Hybrids, Debts and Equity Funds: Know The Real Difference

ByDavid Adamson

Hybrids, Debts and Equity Funds: Know The Real Difference

During the past several years, the traditional Investment Management (IM) industry has seen rapid changes with the appearance of well-funded fintech companies, the digital tsunami and the shifting of demographics. DCI is one such upcoming finance preferred ecosystem that leverages the digital capabilities in order to provide excellent investment opportunity for the private, retail, and institutional investors. DCI uses advanced technologies like AI, machine learning, and Robo-advisory to offer a complete 360-degree view of the private and institutional portfolio to the users of the ecosystem.

Coming back to traditional investment methods in the IM industry, it is observed that the traditional investment methods like mutual funds and hedge funds do not guarantee an excellent return to investors due to limited investment opportunities and larger capital requirements. In the recent past, investing in mutual funds has also been considered as expensive by IM industry experts that is largely considered as an anachronistic ETF.

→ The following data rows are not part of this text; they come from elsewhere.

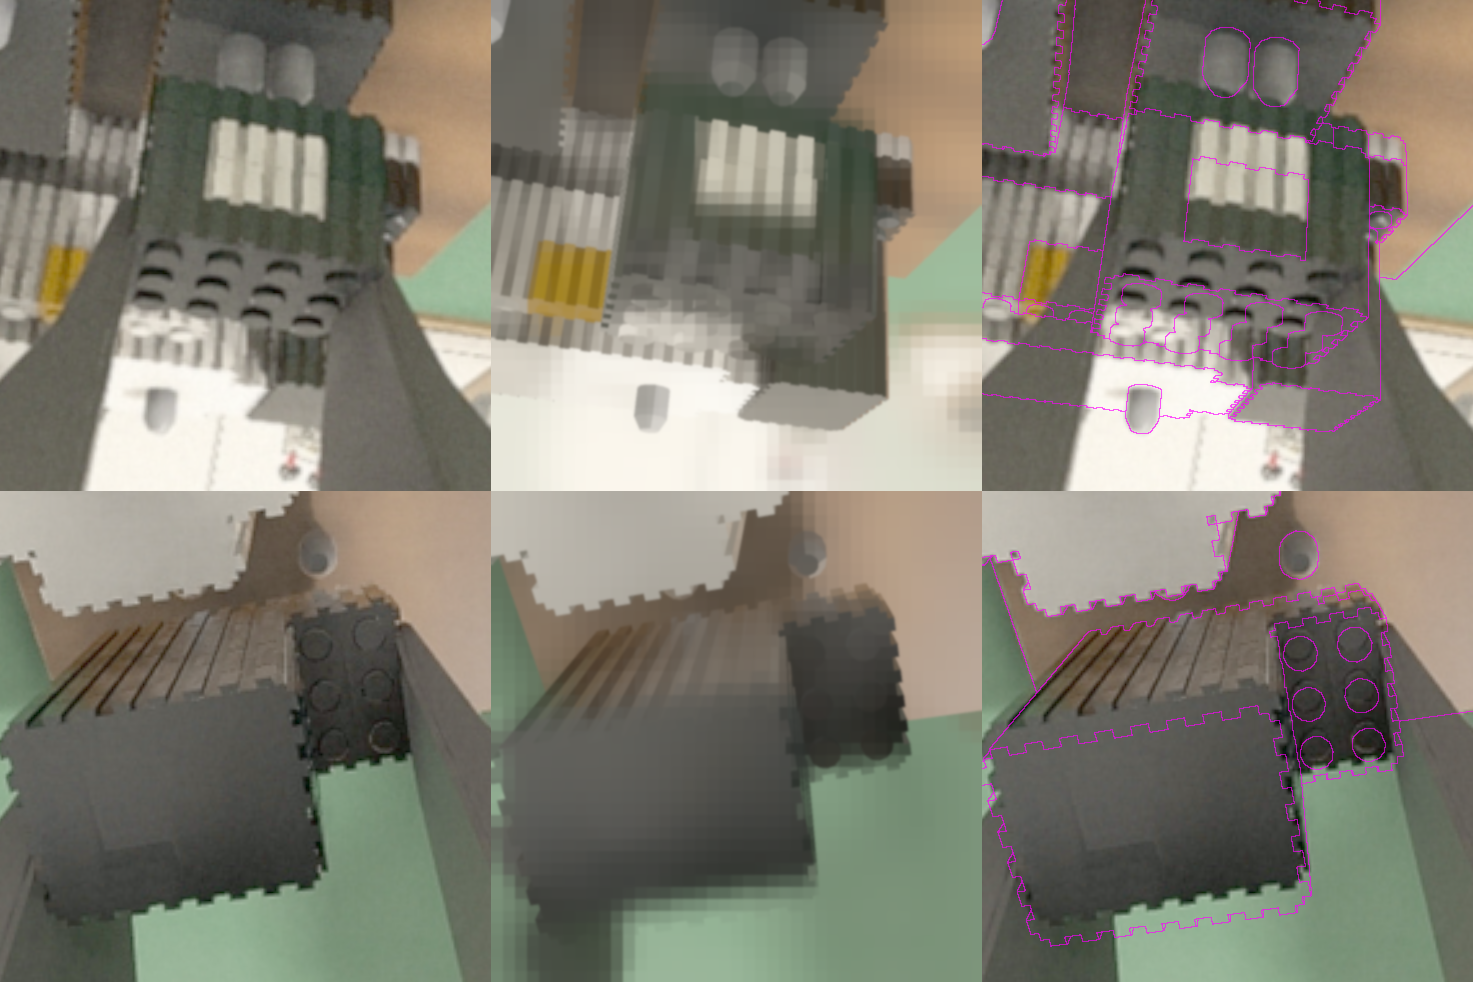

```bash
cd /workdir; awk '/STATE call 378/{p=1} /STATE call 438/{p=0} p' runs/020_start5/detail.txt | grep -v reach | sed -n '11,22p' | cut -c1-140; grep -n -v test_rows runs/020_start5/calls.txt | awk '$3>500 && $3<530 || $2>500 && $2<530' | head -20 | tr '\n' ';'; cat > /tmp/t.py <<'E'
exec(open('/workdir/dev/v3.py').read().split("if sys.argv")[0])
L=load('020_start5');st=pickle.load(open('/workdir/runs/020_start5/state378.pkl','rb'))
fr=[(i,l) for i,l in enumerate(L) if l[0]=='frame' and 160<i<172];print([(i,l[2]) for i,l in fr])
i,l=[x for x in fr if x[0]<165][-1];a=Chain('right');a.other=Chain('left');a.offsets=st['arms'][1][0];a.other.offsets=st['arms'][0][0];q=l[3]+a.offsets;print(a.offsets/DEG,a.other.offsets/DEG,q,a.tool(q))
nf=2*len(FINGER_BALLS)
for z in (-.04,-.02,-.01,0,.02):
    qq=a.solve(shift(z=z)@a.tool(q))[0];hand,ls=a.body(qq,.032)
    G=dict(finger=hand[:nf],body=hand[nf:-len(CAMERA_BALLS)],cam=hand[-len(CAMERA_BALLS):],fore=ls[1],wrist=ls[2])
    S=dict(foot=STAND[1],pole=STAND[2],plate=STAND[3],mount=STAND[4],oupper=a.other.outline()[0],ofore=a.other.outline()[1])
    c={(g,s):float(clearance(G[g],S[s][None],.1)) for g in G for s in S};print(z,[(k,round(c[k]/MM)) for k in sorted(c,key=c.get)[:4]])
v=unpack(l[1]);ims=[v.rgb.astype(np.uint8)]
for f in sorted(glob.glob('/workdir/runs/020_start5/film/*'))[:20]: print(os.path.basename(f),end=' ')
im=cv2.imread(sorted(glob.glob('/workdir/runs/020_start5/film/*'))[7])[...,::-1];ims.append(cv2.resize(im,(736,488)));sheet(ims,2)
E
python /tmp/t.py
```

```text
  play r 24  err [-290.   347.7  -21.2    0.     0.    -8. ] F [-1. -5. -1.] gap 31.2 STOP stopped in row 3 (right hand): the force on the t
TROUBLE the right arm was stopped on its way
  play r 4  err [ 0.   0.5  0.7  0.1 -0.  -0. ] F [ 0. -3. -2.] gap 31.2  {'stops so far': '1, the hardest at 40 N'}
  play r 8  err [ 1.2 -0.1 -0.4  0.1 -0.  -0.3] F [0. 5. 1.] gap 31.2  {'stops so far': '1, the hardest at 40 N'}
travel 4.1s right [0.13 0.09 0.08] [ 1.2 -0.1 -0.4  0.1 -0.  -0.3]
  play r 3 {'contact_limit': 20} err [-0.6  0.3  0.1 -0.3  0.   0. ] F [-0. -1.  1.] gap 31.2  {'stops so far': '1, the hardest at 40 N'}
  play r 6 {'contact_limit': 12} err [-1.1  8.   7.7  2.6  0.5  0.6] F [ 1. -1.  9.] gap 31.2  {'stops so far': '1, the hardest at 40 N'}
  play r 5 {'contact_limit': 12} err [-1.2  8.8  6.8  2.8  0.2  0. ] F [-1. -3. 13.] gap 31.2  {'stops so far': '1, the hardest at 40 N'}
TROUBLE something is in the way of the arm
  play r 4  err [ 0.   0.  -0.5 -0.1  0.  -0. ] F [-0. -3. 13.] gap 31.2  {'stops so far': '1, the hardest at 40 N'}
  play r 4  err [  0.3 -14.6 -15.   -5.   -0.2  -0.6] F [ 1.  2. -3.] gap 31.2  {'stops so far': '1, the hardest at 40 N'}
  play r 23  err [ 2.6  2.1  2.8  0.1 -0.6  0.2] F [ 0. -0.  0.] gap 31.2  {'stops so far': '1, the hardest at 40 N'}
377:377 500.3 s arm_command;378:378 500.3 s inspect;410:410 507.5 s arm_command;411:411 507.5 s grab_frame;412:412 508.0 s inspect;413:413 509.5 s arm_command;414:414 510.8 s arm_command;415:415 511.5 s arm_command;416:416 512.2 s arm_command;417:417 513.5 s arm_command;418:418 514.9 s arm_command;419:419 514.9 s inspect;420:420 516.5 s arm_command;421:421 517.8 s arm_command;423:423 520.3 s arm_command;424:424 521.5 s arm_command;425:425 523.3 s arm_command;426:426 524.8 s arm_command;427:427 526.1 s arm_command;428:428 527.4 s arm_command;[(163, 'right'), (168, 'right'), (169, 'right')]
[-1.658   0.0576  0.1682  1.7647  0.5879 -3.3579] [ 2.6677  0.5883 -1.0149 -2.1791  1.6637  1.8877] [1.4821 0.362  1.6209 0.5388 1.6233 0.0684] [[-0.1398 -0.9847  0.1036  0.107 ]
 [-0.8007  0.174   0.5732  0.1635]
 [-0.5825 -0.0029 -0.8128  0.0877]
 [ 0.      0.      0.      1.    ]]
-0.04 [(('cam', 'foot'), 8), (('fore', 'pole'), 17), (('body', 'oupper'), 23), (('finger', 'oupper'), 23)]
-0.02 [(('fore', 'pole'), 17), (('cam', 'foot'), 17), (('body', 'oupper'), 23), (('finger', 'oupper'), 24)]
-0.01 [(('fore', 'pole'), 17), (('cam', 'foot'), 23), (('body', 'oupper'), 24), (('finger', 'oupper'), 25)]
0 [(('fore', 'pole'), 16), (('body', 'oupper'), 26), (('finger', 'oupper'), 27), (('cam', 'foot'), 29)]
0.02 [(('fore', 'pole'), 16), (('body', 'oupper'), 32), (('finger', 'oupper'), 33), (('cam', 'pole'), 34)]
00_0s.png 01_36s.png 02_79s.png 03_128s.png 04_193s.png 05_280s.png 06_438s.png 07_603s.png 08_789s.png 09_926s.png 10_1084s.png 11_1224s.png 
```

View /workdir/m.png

In the cryptocurrency space too, the investors are looking to invest in digital crypto funds that offer high returns with minimum market risk. In order to help investors, modern fintech players, such as DCI (Digital Crypto Invest), are planning to provide active portfolio management capabilities in a ready turn-key ecosystem featured by modern technologies such as Artificial Intelligence (A.I)/Robotics.

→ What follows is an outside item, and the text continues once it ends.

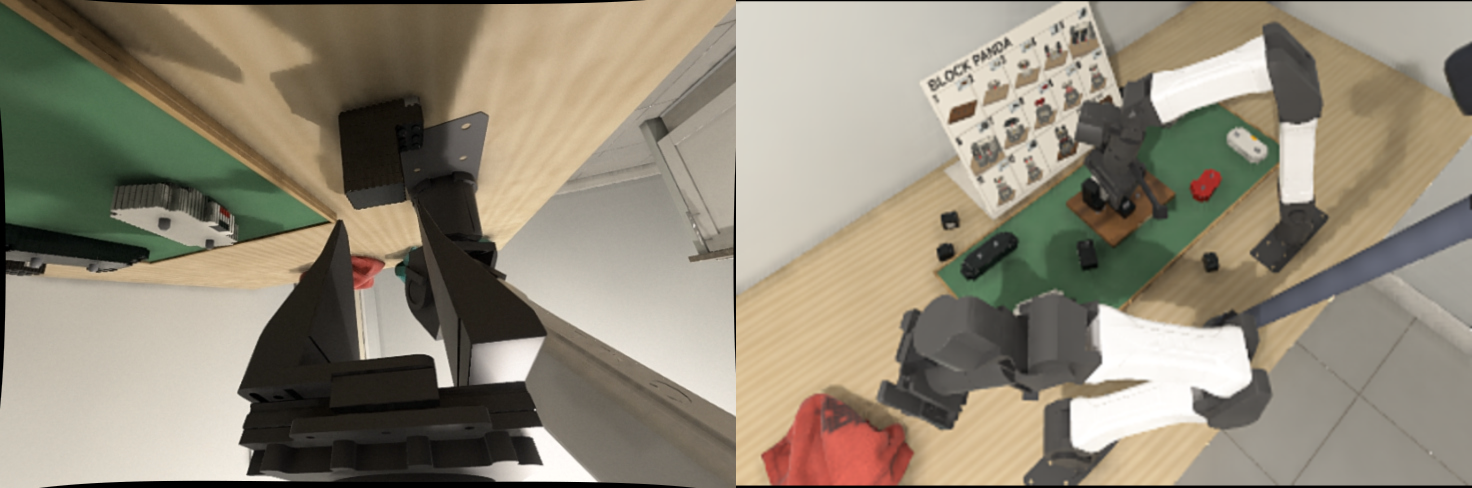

Despite rapid changes in the IM industry, it is important for the investors (i.e. private, retail and institutional) to obtain proper knowledge regarding the difference between types of funds in terms of risk, return, tax treatment, and investment opportunity.

Here are the category-wise differences between three major funds, which include equity funds, hybrid fund, and debt funds.

Investment Risk

When it comes to investment risk, the equity funds come on top with a high-risk rating in comparison to debt and hybrid funds. Equity funds are the ones that primarily invest in stocks. In equity funds also, the risk varies in sub-categories. For instance, mid-cap and small-cap are riskier than the diversified large-cap funds.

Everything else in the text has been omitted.